What is the justification given by mathematicians that the notion of validity as used in mathematical logic would be correct of logic as an objective performance of humans and a capacity of the human mind?
As I said repeatedly, mathematicians in general do not make claims about that. They do mathematics. And those who argue for the definition of validity that you target also do not make claims in general about whether this matches a human capacity (it does, but not what they claim).
???
George Boole: The Laws of Thought.
Frege: He hoped to develop of method of logic that would make the proof of theorems more rigorous. Obviously, this is about how mathematicians prove their theorems, but there's no reason to believe that, at the time, mathematicians themselves, as in the case of Boole himself, didn't think of the logic of mathematicians as the logic of human beings in general. This is also apparent in the fact that mathematicians presented mathematical logic as being fully in line with Aristotle's logic (although, in fact, it is contradictory to it, but never mind).
So, I don't think it would be correct at all to say that mathematicians don't present mathematical logic as if it was essentially the same as human logic. Many textbook start with Aristotle's syllogistic or some simplified presentation of it.
And I had several debates with mathematicians who insisted, against my suggestion, that mathematical logic what not contradictory to Aristotelian logic.
Also, mathematicians will usually explain the discrepancies between mathematical logic and human logic by arguing that the if-then linguistic conditional is a mixture of deductive and non-deductive inferences. This is true as to actual practice, but it is also true that it is perfectly possible for each of us to use the conditional in a strictly deductive way. Yet, even then, with this deductive subset of all uses of the conditional, mathematical logic still disagrees on some cases with the way we ordinarily use the conditional. Whatever the case, though, it is therefore apparent that mathematicians, through their discussion of the conditional, effectively argue that mathematical logic is in fact correct of human deductive logic. The discrepancies with the conditional are presented as a "defect" of the conditional, presentation which then allows mathematicians to ignore the many other cases where mathematical logic disagrees with human deductive logic. The fact that they try to hide this problem shows they are trying to present mathematical logic as correct of human logic.
There's also the names given by mathematicians to there pet method of logic. The name of intuitionistic logic certainly doesn't suggest a logic which would be somehow different from human logic, on the contrary (although, some axioms of intuitionist logic are obviously false, but apparently, they don't realise that, so much for intuition). Also, the name of the natural deduction method (Gentzen) directly suggests it is closer to, well, the natural way people argue logically. It is indeed an historial fact that Getzen himself wanted to do just that, against the more formalistic, "axiomatic", methods, in particular that of Hilbert.
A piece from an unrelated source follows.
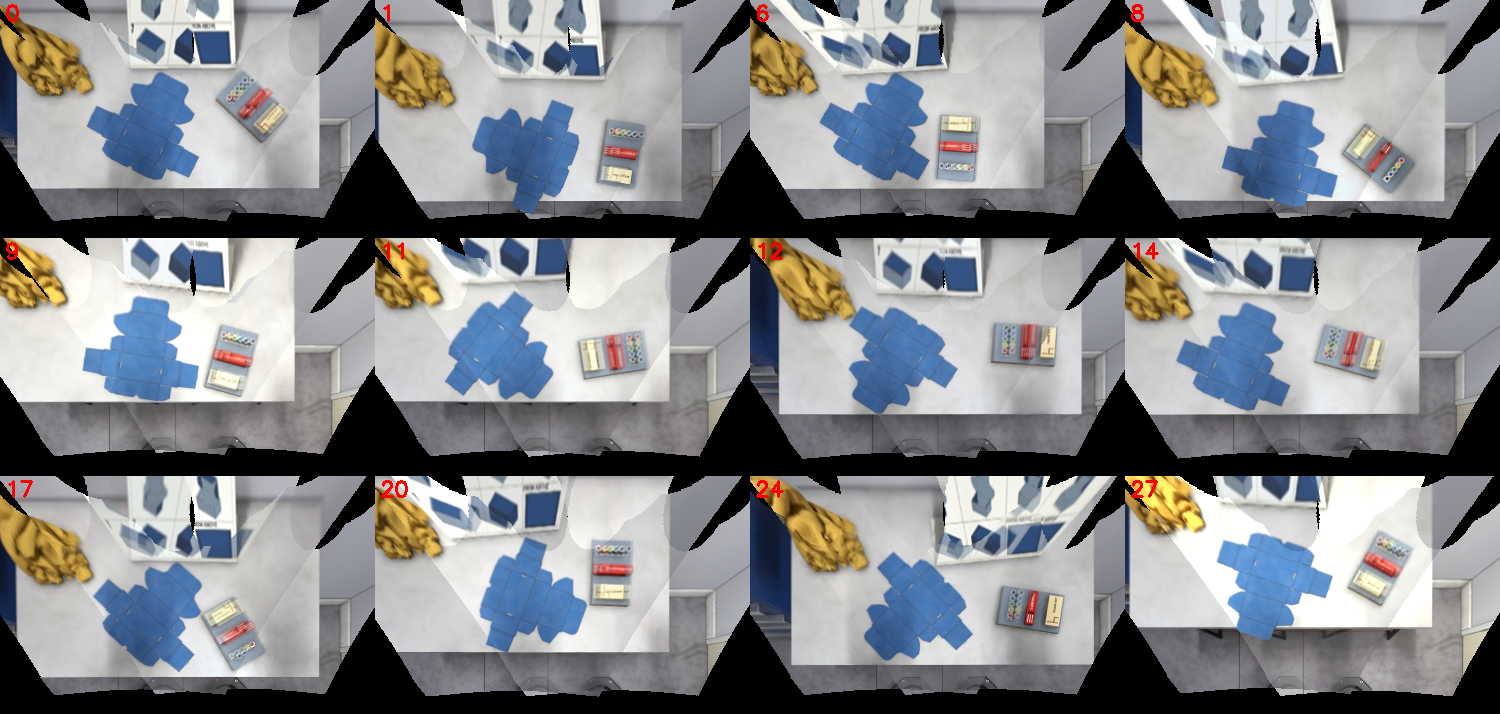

And there is the name "logic" to begin with. The term "mathematical logic" only appeared as the mathematical methods of logic were becoming more formal and contrived, for example with various axiomatisations and the work on 2nd order logic.Why did they call it "logic" if they thought if was not logic?
Also, mathematicians argue among themselves which is the correct method, sometimes using ad hominem comments on the opposite side. Correct of what if not of human logic?! If you don't insist on being correct of human logic, then no method is correct because they are all arbitrary. But in this case, why do different mathematicians even argue that it is their method which is correct?
And then, read logic textbooks and find me a quote that supports your claim. A quote saying explicitly that mathematical logic doesn't try to be correct of human logic.
Mathematicians in actual fact behave in every way as if the believed mathematical logic was correct of human logic. They sure can't prove it, though, which explain why there's no justification available despite the fact that they think it is correct of human logic.